Higher crude oil prices and rising European demand have spurred a restart of two previously shelved oil production projects in Newfoundland and Labrador.
Alberta-based Cenovus Energy Inc. and investment partner Suncor are resuming work on the West White Rose off-shore drilling platform, with estimated investment of up to $1.8 billion, while Norwegian oil and energy giant Equinor said it has won approval from federal officials in Canada for the estimated $9-billion, or more, Bay du Nord project, which will use a floating structure instead of a platform to produce, store and off-load oil.
Cenovus Energy now hopes to have its platform in place to begin pumping crude during the first half of 2026. The project was roughly 65% complete when halted by previous owner Husky Energy during the pandemic in 2020. That company was acquired by Cenovus Energy in 2021.
West White Rose is expected to hit peak production of about 80,000 barrels per day by the end of the decade, according to Cenovus Energy.
A consortium of SNC-Lavalin, Dragados and Pennecon was contracted to build the 145-m-high concrete gravity structure for the fixed drilling platform. Kiewit was awarded a contract for fabrication, construction and integration of topsides for the project.
TechnipFMC was awarded an engineering, procurement, construction and installation (EPCI) contract by Husky Energy in August 2017. The contract included the supply and installation of subsea equipment.
Cenovus Energy has reworked its project plans and refined its cost estimates, said Alex Pourbaix, president and CEO, in a statement.
Work on the platform, which will start next year, is expected to cost $1.2 billion to $1.4 billion, with another $389 million for subsea drilling and other work, the company said.

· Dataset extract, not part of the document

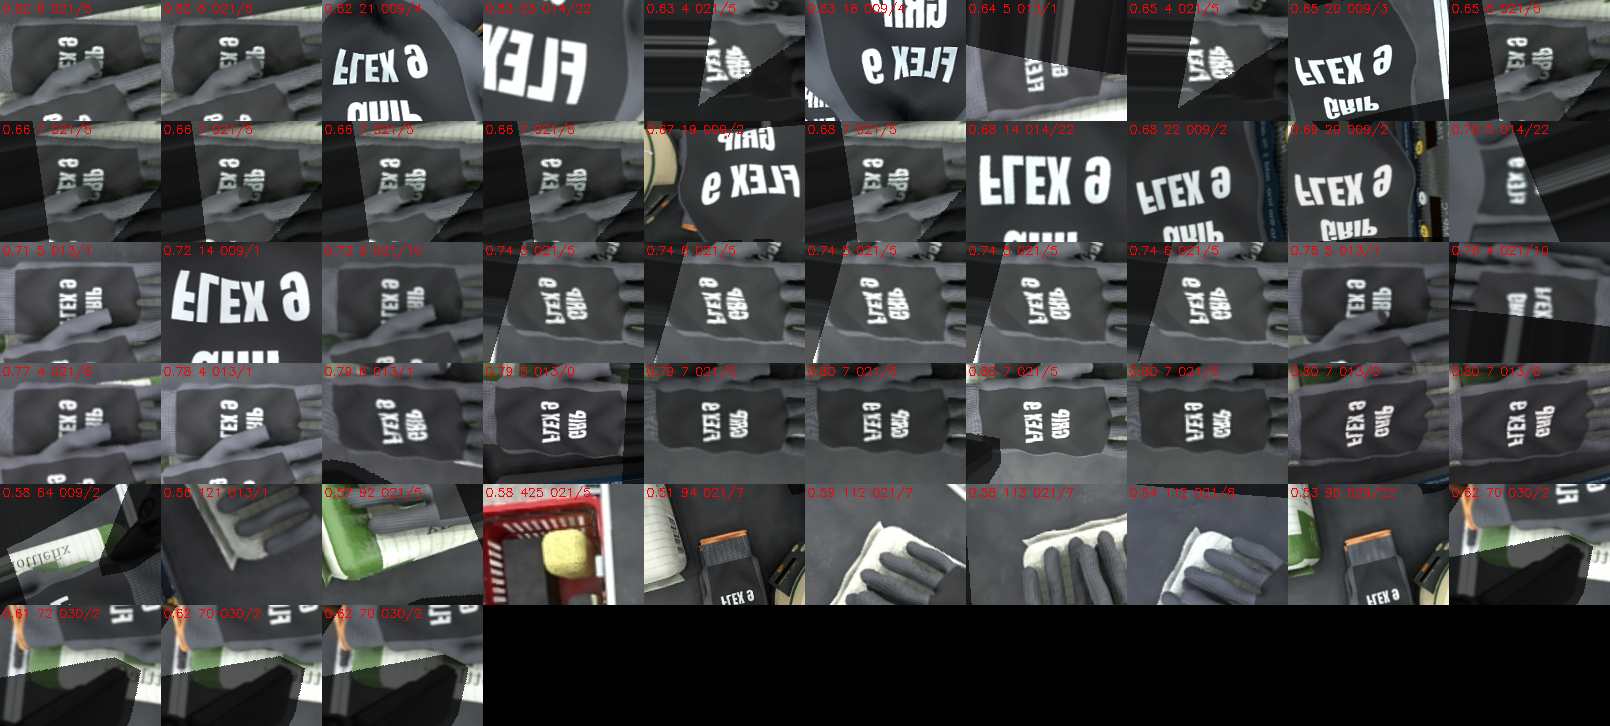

It added that a revamped royalty agreement with the Newfoundland-Labrador gpvernment will provide “safeguards to the project’s economics in periods of low commodity prices.”
By comparison, scrapping the project and decommissioning the West White Rose project would cost almost as much as completing it—up to $1.4 billion over the next five years, according to the energy firm.
Darin King, executive director of Trades N.L., which represents 16 construction and building unions, said the project "is critical to the future of our province's building trades and construction industry."
The project will generate up to 1,500 more direct and indirect jobs during construction at a fabrication site at the port of Argentia, as well as on the platform, to be located about 350 km offshore, with about 250 new permanent platform jobs also to be created, said Andrew Parsons, Newfoundland-Labrador minister of industry, energy and technology.
"Employment at the Argentia site will ramp up immediately, and increase through next year," he said. "Over its 14-year life span, this project is expected to generate nearly $20 billion in gross domestic product, and over $7 billion in labor income for the province."
The deal with Cenovus Energy also includes $100 million to "support the energy transition and other renewable initiatives," said Parsons. "We will continue to foster an environment that supports our economy by embracing renewable energy, while maximizing our low-carbon oil and gas advantage."
Project Faces Hurdles
By contrast, Equinor’s Bay du Nord project still faces serious hurdles, with the challenge of nailing down a financing package amid a lawsuit by environmental groups.
Ecojustice, an environmental law nonprofit, last month filed a lawsuit in federal court on behalf of the Sierra Club Canada and Équiterre in a bid to block the massive oil production project.
Canadian Environment and Climate Minister Steven Guilbeault approved the project in May while attaching 137 conditions, including a requirement to meet net-zero carbon emission standards by 2050.
James Gunvaldsen Klaassen, a staff lawyer for Ecojustice, contends the federal approval of Bay du Nord did not take into account the impacts of the big fossil fuel extraction project, including possible harm to marine life of oil spills and large tanker traffic. “These are large tankers that are hauling production from the Bay du Nord to the island of Newfoundland or beyond,” he said.
But in a sign of growing market interest in east coast offshore oil projects, British oil giant BP on June 13 announced it was buying Cenovus Energy's 35% stake in Bay du Nord, with Equinor remaining as lead investor. Both firms have said their investments in offshore eastern Canada represents a shift away from oil sands production.
Subject to regulatory approvals, the BP transaction is expected to close in 2022. Equinor has estimated it will make a final investment decision in Bay du Nord in two years. The project would be located in the Flemish Pass Basin, 500 km northeast of St. John's, Newfoundland, in water that is about 1,200 m deep.